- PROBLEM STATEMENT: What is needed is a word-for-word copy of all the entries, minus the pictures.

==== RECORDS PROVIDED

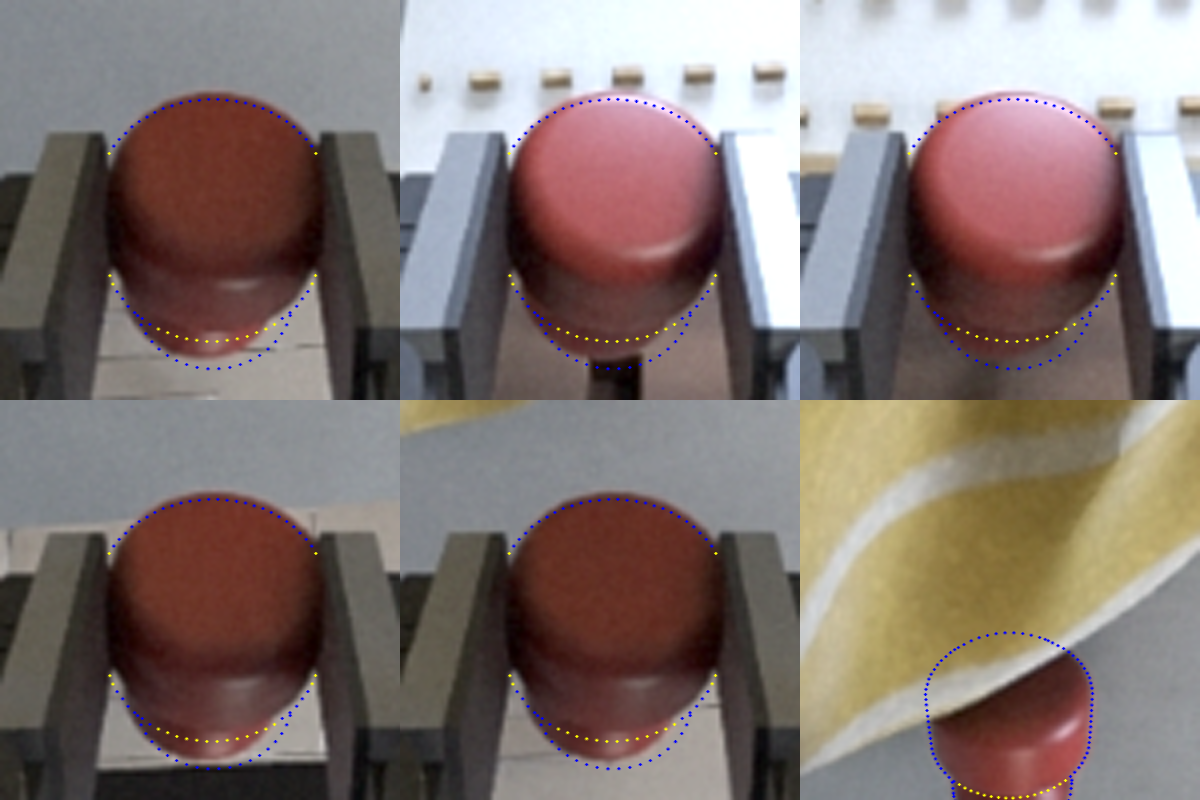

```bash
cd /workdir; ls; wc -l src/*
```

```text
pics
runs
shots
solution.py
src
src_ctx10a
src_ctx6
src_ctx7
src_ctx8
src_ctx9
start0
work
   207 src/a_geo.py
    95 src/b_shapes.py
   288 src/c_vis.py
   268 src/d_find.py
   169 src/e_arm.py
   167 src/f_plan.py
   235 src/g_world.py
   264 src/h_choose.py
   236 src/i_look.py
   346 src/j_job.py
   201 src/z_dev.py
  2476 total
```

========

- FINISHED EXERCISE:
```bash
cd /workdir; ls; wc -l src/*
```

```text
pics
runs
shots
solution.py
src
src_ctx10a
src_ctx6
src_ctx7
src_ctx8
src_ctx9
start0
work
   207 src/a_geo.py
    95 src/b_shapes.py
   288 src/c_vis.py
   268 src/d_find.py
   169 src/e_arm.py
   167 src/f_plan.py
   235 src/g_world.py
   264 src/h_choose.py
   236 src/i_look.py
   346 src/j_job.py
   201 src/z_dev.py
  2476 total
```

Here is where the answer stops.